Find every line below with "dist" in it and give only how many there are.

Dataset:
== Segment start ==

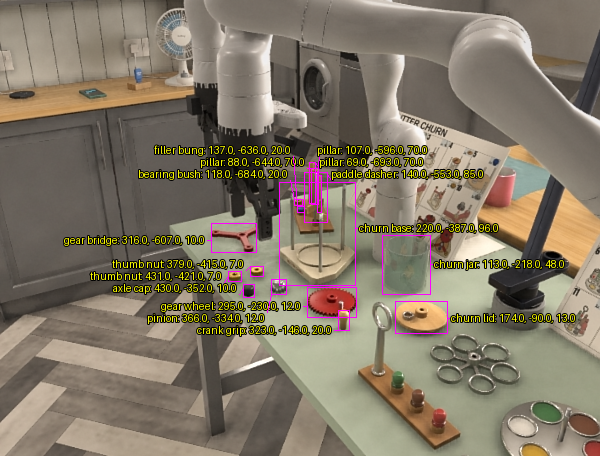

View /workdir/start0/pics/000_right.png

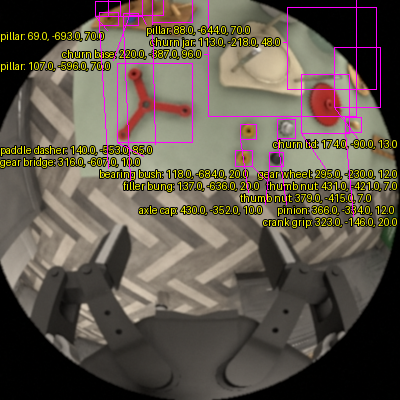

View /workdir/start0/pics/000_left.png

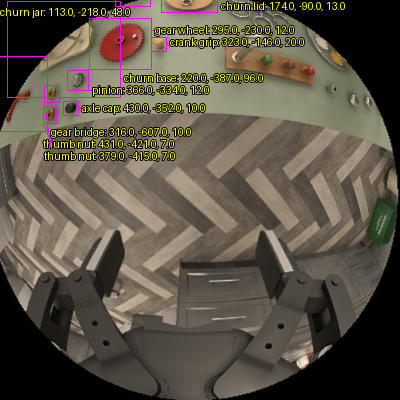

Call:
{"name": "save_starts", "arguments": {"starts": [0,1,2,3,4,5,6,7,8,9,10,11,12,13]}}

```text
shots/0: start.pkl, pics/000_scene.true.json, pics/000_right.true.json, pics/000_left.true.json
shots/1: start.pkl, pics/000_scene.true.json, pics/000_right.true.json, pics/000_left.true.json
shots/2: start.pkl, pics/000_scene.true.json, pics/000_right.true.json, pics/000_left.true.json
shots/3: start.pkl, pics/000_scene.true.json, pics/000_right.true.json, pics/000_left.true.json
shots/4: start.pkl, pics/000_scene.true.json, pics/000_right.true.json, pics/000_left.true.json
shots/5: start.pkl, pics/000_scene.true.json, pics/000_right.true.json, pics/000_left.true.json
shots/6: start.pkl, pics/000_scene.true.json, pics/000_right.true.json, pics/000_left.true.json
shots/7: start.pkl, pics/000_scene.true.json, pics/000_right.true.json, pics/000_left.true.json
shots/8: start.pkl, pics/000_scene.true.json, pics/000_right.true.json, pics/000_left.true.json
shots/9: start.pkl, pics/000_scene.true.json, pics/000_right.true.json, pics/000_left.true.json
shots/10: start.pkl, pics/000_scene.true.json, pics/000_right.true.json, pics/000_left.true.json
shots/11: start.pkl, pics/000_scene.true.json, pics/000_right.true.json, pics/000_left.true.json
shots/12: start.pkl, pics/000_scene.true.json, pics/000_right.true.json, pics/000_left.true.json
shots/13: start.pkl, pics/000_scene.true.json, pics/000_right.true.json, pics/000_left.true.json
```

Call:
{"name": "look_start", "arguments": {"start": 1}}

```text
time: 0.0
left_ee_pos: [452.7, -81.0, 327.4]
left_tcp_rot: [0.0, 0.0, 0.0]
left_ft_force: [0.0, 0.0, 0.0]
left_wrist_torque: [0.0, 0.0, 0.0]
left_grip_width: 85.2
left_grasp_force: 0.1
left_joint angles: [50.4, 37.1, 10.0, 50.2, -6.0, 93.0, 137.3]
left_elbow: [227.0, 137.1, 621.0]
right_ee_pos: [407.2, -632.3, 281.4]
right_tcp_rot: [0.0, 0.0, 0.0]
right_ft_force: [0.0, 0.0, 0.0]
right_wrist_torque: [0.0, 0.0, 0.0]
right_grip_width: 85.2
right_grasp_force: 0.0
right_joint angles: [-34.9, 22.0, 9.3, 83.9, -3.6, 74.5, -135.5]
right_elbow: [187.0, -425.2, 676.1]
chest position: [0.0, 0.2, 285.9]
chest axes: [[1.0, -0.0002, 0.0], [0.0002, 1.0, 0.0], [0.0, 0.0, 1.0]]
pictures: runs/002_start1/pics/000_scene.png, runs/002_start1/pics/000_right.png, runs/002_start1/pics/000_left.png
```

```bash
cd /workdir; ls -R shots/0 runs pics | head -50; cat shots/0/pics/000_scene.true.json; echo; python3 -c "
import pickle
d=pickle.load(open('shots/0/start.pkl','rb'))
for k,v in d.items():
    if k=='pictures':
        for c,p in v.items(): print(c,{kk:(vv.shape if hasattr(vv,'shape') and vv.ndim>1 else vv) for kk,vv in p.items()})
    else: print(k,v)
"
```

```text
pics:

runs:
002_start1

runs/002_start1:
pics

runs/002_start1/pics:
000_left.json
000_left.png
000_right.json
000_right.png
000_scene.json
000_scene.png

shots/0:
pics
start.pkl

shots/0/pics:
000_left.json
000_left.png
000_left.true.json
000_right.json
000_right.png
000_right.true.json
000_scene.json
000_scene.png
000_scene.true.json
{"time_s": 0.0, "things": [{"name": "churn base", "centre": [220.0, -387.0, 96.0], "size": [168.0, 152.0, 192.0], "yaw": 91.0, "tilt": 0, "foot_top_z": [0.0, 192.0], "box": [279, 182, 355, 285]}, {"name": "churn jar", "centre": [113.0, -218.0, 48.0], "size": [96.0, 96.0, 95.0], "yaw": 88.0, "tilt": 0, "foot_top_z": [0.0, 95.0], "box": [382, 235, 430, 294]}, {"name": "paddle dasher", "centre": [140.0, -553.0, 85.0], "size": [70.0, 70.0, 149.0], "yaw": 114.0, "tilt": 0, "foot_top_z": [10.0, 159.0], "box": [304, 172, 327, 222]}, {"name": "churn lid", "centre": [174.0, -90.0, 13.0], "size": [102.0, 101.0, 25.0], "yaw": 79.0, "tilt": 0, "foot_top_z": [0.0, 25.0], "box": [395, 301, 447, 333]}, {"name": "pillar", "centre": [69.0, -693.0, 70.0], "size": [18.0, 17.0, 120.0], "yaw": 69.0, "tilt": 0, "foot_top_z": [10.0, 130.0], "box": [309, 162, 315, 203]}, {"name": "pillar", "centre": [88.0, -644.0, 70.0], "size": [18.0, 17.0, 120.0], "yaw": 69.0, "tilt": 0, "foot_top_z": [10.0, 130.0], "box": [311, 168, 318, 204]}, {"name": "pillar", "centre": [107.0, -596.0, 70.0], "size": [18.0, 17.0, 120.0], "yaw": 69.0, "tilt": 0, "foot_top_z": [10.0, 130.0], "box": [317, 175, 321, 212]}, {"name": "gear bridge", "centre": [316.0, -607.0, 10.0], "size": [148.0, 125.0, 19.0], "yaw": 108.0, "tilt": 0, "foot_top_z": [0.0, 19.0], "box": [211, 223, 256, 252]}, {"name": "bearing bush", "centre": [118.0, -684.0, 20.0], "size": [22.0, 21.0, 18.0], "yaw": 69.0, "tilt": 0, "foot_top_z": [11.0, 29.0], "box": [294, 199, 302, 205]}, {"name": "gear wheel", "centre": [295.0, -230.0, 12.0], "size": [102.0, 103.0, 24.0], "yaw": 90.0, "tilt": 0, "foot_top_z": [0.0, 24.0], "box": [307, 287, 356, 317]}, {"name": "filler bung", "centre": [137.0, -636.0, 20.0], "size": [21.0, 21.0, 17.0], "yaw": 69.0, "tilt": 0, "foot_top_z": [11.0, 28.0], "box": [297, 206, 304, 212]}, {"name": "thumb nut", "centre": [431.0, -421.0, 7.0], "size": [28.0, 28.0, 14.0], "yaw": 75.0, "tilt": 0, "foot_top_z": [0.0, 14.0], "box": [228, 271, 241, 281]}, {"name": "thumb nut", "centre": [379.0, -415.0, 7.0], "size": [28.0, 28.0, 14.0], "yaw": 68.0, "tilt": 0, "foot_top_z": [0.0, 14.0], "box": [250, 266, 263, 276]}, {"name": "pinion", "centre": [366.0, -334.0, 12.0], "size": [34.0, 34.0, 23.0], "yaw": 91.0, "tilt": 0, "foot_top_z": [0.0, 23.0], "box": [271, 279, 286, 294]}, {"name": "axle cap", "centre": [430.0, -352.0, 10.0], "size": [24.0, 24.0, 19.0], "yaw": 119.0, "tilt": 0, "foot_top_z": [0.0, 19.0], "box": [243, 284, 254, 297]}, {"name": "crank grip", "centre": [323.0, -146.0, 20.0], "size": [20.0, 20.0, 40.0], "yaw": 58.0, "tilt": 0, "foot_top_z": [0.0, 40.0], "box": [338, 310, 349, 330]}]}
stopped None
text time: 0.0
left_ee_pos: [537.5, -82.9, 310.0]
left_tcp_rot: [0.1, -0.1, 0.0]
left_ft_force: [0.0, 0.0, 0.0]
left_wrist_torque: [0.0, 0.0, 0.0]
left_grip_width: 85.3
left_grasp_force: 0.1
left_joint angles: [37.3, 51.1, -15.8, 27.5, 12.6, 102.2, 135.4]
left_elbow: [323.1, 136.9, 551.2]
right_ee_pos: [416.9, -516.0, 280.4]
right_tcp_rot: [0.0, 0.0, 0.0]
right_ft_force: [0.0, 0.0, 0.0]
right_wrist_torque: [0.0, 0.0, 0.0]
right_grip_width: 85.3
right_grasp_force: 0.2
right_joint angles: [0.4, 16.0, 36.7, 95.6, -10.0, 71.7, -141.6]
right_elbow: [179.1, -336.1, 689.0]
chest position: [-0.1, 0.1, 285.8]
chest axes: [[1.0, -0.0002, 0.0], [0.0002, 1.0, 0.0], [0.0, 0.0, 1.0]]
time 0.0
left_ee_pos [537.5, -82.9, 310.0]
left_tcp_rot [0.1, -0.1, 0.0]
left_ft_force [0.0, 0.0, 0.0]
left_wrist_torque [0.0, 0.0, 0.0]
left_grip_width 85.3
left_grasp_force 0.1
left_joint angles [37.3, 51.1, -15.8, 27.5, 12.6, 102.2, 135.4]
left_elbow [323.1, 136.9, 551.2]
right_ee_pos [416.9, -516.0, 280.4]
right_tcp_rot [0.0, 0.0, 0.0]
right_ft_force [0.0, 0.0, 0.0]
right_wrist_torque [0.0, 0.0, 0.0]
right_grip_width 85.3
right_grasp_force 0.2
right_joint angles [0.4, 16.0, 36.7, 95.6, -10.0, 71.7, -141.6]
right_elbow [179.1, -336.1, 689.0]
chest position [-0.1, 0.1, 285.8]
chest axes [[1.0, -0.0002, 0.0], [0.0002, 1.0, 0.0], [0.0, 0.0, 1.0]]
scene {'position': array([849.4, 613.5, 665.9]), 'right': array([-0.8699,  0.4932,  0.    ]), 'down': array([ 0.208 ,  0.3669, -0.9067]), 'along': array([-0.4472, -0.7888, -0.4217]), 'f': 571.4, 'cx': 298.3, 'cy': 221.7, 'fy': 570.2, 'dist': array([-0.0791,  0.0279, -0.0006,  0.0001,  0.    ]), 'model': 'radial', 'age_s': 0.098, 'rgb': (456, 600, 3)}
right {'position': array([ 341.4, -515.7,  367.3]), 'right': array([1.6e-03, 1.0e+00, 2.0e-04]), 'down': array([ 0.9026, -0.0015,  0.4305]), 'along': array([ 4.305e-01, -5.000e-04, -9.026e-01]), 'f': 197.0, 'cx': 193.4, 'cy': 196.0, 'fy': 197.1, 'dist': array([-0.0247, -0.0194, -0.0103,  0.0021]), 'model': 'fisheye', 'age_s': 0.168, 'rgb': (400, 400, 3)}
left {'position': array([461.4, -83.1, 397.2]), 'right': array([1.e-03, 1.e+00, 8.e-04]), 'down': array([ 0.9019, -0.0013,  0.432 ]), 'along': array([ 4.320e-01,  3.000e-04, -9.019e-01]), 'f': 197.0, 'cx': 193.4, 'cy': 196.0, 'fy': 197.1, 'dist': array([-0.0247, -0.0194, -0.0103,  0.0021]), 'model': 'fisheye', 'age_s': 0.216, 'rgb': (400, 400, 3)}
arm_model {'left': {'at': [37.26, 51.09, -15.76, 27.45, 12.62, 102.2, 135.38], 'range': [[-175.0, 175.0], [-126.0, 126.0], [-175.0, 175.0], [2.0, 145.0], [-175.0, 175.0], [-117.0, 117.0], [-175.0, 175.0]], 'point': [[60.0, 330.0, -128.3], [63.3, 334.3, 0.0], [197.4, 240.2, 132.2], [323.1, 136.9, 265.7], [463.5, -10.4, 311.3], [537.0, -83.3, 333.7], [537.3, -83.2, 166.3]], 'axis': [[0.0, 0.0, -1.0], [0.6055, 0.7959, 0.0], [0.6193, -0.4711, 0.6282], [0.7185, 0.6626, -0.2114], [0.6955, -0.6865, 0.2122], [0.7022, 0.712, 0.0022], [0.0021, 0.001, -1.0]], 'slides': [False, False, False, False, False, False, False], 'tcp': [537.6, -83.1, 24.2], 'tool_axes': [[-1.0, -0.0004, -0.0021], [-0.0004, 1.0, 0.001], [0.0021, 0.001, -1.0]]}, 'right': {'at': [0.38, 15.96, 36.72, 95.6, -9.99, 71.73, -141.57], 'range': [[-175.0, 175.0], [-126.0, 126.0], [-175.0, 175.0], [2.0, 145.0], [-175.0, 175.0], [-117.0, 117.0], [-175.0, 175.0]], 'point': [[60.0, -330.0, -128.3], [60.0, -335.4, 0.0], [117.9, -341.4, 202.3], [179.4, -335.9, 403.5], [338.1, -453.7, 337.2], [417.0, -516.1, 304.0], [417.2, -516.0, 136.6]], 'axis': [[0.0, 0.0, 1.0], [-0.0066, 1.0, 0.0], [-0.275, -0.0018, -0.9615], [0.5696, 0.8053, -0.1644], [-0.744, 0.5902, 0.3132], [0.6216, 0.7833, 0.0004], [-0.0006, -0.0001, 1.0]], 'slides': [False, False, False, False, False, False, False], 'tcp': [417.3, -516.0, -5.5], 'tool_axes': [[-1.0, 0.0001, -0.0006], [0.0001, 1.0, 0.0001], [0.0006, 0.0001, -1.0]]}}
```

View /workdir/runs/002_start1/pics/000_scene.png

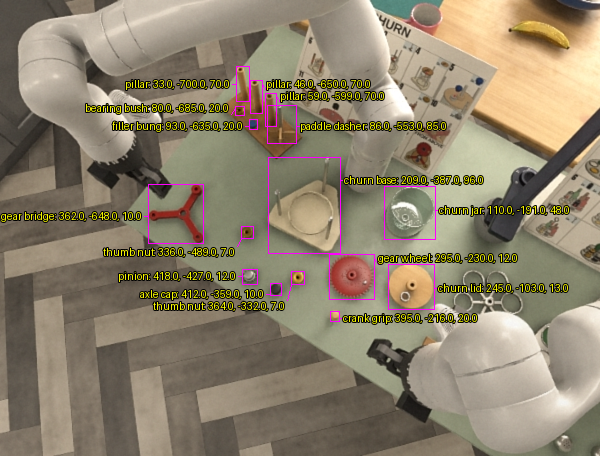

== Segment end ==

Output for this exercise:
3